In my previous article, I outlined the “Foundation Questions” for Social Security. Let’s go a bit deeper into one of those questions:
Should you consider filing a “restricted application” for spousal benefits?
At your full retirement age, the Social Security restricted application provides the opportunity to claim spousal benefits only and defer your own personal retirement benefits to earn delayed retirement credits. This strategy effectively nullifies Social Security’s deemed filing rules, allowing you to increase your own personal benefit by 32%. Your spouse needs to be receiving his or her own personal benefit for you to receive a spousal benefit using the restricted application. Both spouses cannot be receiving a spousal benefit at the same time.
Why would you want to use the restricted application? Primarily to allow the higher earning spouse to receive spousal benefits from their full retirement age to age 70, thereby increasing their own monthly personal worker benefit by a maximum of 32% at age 70 and ultimately providing a much higher survivor benefit to the lower earning living spouse.
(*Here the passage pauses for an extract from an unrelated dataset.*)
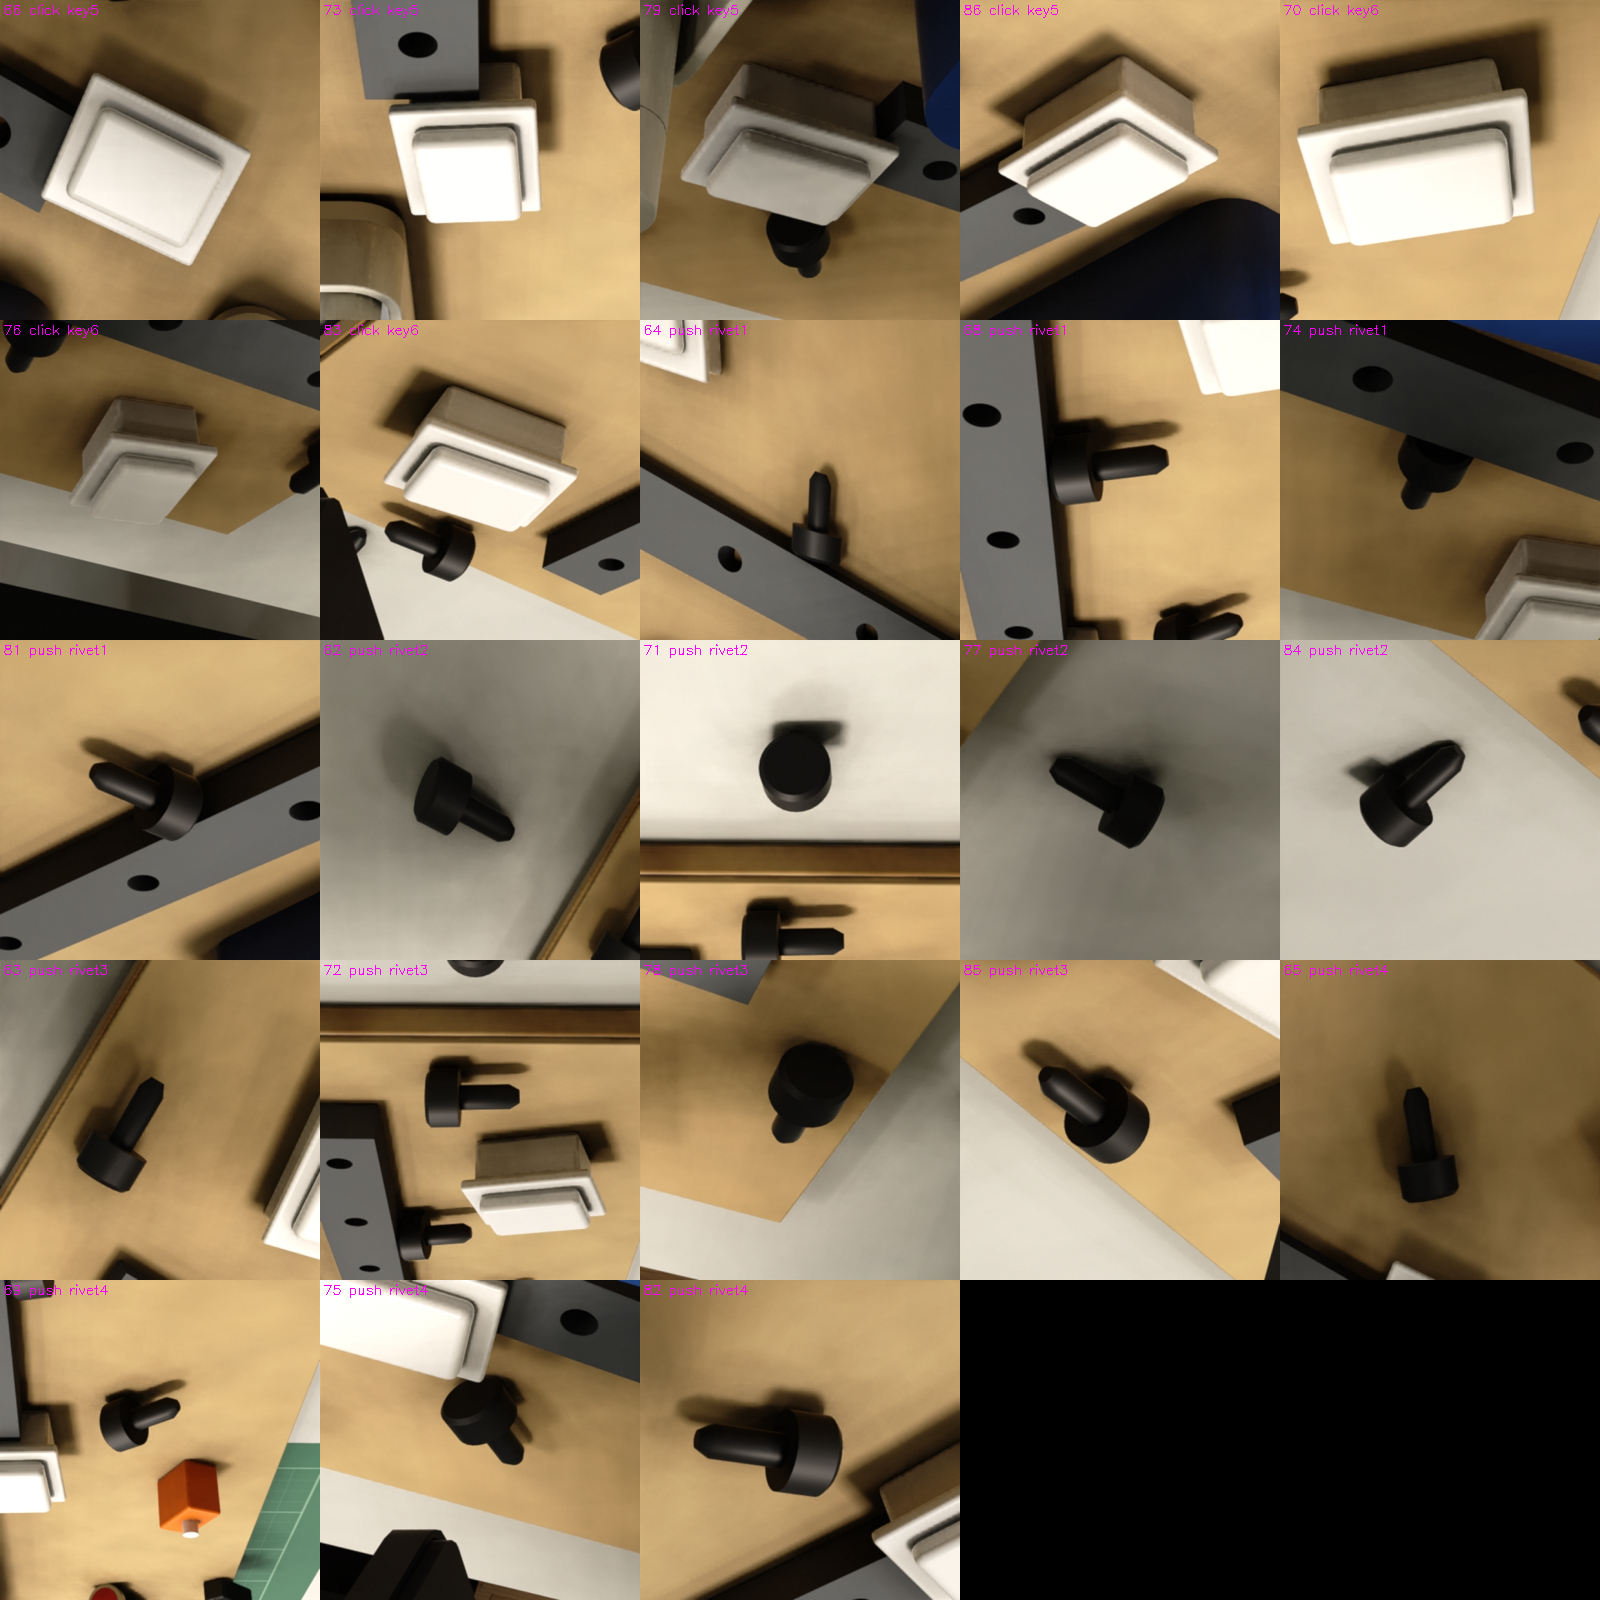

This is a time-sensitive issue! The restricted application applies to persons born before Jan. 2, 1954. The reason for the January 2 cutoff is that Social Security considers your birth month to be on the day prior to your actual birthday. So, if you were born January 1, Social Security considers your birth month to December. Another way to look at this, to be eligible to take advantage of the restricted application, you must have reached your full retirement age, 66, by the end of 2019. If you were born after Jan. 2, 1954, you cannot utilize the restricted application.
Many people are not aware of this opportunity. Their strategy is to delay filing for their own personal benefit until age 70, thereby earning the delayed retirement credits. This is not a bad strategy but why not collect spousal benefits for the four years between ages 66 and 70? Please note that the restricted application is essentially being phased out after Dec. 31, 2023, so the window of opportunity is closing.
It is important to understand, as well, that if your spouse who is receiving their own personal benefit decides to voluntarily suspend that benefit while you are collecting a spousal benefit through the restricted application, your spousal benefit will also be suspended.
Now let’s address ex-spouses. As a general rule, ex-spouses are eligible for the same benefits as a current spouse. Benefits paid to an ex-spouse do not in any way negatively affect benefits payable to the current spouse. As an ex-spouse, if you meet the criteria outlined above – born before Jan. 2, 1954 and have reached full retirement age – you are eligible to file a restricted application for ex-spousal benefits as long as you were married at least 10 years to your former spouse and are currently single. For ex-spouses who have been divorced less than two years, your former spouse must be receiving their own personal benefit for you to be able to receive ex-spousal benefits using the restricted application. If you have been divorced more than 2 years, as long as your former spouse is at least 62, you may file for ex-spousal benefits using the restricted application and receive the ex-spousal benefit even if your former spouse is not collecting their own personal benefit.
I will end with my Social Security axiom:
If you take the WRONG benefit at the WRONG time, it’s always SMALLER, and it is FOREVER.
You basically get one shot to get this right. Let’s make a plan!